EXTERN / Sofie Thorsen
Funen Art Academy
Jernbanegade 13, 5000 Odense
November 25, 2021 – January 23, 2022
The Most Beautiful Acquisitions
Scrolls of paper, plaster replicas of flint axes and clay imprints are spread across slim brass structures in the Sculpture Hall at Funen Art Academy. The room that once housed Odense City Museum’s sculpture collection now contains an assemblage of objects that defy usual expectations for museum artefacts. They are not originals, but copies and traces, and they do not adhere to the limits of the structures in which they are presented. Similarly, the exhibition cases are nothing more than rudimentary boxes which neither protect nor display the objects they hold.
Funen Art Academy is today located in the former premises of Odense City Museum. The museum’s very first collections consisted largely of ancient artefacts, and several of the individuals who founded the museum in 1860 were passionate about Denmark’s prehistory. These archaeological collections were also the last to be moved out of the building in 1989, before it was converted into an art museum and later, an art academy.
In the 1990s, the Museum embarked on an enormous project: the digitalisation of the countless objects listed in its acquisition records from 1860 to 1972. These thousands of objects are now available to the public online, in a series of albums on Flickr. Acquisitions from Protocol 2, which spans the years during which the museum was built, form the basis for visual artist Sofie Thorsen’s installation in the Sculpture Hall.
The contours of clay pots, stone axes, arrowheads and jewellery are the starting point for the installation’s numerous paper objects and frottages. The original objects are not visible in the exhibition, still stored in the museum’s depot or exhibited at Møntergården, but traces of them have returned to the building as temporary, and not particularly durable flat documents, three-dimensional only because the papers are rolled up.

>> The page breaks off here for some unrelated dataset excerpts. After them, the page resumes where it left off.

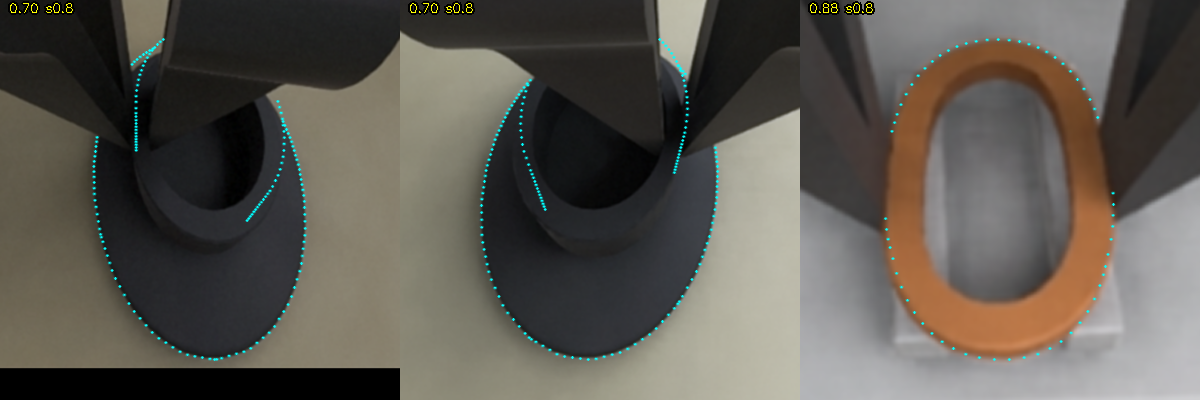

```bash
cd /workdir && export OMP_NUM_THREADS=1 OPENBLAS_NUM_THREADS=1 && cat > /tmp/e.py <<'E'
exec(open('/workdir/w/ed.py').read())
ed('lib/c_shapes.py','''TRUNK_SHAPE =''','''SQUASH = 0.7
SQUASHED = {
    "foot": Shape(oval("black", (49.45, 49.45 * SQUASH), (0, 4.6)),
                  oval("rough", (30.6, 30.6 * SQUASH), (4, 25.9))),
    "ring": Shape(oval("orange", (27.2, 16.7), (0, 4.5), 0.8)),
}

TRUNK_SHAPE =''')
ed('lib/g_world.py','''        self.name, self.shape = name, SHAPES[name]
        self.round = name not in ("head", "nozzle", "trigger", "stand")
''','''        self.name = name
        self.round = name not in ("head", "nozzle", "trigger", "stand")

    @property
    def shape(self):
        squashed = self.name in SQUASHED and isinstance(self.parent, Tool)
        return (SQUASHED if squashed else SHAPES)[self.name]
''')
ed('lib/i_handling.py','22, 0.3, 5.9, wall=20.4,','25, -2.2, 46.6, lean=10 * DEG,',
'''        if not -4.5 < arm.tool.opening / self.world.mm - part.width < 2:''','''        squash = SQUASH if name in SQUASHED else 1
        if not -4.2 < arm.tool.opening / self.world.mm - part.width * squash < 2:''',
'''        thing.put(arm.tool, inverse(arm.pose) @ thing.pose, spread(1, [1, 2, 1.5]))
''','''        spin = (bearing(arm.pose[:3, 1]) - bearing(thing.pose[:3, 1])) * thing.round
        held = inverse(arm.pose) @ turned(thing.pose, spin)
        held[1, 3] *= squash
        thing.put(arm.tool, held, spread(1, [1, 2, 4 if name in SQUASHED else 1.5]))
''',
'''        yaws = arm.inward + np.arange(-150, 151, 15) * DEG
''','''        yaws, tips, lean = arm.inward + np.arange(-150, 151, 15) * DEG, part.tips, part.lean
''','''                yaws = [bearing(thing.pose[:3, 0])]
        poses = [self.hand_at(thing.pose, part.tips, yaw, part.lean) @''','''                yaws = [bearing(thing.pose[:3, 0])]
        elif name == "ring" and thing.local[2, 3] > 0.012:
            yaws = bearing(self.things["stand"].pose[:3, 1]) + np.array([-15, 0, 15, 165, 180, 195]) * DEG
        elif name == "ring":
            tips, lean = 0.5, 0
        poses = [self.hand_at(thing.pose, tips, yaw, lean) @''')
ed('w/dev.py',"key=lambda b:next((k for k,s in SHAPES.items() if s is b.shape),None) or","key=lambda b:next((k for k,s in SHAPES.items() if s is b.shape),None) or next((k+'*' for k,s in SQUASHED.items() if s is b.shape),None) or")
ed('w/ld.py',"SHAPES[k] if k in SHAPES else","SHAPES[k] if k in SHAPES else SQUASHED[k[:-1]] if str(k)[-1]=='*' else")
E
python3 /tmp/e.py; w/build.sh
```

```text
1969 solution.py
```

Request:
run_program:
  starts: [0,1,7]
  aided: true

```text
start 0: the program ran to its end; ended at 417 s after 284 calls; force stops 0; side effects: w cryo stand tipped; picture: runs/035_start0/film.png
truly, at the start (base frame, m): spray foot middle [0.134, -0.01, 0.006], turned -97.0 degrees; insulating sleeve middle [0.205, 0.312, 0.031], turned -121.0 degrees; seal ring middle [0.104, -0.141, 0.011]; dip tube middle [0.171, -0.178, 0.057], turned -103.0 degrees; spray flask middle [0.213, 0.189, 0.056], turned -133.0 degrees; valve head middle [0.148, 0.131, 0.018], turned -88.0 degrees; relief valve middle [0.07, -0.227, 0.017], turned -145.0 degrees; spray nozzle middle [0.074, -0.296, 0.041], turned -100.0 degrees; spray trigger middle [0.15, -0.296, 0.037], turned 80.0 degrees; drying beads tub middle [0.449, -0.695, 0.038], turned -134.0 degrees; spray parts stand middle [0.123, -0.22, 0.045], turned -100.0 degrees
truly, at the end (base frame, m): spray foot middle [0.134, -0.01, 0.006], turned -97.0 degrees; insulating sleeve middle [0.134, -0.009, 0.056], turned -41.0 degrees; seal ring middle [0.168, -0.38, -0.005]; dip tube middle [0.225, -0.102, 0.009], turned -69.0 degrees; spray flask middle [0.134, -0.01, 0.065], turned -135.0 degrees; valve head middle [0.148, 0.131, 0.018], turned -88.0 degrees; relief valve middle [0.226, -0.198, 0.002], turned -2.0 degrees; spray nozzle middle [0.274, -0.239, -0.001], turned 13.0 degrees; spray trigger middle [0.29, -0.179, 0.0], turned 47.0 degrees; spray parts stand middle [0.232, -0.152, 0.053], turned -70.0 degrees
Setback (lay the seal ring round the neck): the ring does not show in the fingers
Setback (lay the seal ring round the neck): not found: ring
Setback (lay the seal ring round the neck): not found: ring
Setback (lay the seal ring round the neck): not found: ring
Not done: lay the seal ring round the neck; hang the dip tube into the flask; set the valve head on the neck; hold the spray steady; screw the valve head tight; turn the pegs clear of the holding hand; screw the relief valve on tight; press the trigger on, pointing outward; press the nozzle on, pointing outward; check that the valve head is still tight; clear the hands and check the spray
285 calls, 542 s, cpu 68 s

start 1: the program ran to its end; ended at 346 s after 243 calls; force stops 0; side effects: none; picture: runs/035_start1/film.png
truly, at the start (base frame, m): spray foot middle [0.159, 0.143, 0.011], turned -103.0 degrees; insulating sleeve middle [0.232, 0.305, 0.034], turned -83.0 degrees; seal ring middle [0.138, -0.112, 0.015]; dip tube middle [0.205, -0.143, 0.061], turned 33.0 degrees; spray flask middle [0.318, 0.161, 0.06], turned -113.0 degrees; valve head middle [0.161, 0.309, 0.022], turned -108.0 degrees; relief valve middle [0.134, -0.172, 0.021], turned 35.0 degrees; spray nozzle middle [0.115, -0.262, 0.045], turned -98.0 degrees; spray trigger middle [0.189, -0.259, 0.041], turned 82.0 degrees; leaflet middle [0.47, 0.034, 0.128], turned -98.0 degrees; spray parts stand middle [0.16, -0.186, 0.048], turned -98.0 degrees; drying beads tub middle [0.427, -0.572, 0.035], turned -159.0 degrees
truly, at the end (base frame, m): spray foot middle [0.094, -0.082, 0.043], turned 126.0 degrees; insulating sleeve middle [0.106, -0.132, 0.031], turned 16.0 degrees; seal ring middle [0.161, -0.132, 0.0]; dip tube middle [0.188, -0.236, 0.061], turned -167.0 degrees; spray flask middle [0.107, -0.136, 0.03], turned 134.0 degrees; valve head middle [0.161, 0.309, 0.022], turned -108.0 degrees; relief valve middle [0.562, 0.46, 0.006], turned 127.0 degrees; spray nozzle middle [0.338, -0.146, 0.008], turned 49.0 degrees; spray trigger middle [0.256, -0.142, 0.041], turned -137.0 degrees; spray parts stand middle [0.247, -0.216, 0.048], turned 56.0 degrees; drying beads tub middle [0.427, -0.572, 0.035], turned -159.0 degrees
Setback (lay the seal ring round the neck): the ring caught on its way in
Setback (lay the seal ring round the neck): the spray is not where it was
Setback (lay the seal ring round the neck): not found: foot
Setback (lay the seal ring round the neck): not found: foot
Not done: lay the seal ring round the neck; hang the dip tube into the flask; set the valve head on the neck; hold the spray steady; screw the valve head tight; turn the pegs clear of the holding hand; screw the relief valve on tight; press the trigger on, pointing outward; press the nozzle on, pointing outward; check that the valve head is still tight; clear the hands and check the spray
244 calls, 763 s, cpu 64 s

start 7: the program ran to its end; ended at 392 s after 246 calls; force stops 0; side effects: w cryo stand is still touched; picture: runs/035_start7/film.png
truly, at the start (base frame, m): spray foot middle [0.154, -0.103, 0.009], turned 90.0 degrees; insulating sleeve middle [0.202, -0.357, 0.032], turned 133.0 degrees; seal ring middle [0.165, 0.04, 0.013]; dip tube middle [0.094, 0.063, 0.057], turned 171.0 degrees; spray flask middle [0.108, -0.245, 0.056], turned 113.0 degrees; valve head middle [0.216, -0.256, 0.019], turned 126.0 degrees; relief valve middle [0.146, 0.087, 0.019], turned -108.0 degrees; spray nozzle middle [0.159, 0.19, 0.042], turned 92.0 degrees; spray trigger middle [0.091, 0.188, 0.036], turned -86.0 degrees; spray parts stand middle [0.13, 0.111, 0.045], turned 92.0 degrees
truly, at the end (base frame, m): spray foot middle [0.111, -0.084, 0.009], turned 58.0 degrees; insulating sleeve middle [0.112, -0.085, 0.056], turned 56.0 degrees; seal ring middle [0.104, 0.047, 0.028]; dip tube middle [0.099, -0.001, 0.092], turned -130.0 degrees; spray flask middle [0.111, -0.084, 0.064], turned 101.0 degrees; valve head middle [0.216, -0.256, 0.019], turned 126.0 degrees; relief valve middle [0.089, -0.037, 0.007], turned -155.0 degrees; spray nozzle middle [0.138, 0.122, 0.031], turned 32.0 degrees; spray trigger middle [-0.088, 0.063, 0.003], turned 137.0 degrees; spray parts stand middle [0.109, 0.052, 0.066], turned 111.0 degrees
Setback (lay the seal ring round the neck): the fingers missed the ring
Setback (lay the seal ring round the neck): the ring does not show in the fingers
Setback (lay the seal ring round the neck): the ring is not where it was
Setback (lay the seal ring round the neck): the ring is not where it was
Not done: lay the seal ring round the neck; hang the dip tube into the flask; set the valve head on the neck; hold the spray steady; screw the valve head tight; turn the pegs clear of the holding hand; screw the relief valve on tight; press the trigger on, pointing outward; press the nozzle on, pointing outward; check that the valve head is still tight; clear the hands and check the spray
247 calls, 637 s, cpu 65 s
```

Although the installation presents elements of a specific collection from a specific point in time in the history of Odense City Museums, it is, in fact, more about the history of the building as an exhibition space and the practice of exhibiting objects in the Sculpture Hall and in the spaces created by the brass structures. It is about plaster replicas and imprints, about giving temporary body to digital photos. It is also about the interplay between visible, accessible images and inaccessible, untouchable artefacts in a museum collection. About how an object can be miraculously preserved for thousands of years underground in a bog or a field and then discovered, only to disappear once again in a storeroom or archive, until every once in a while, someone comes along and holds it in their hand.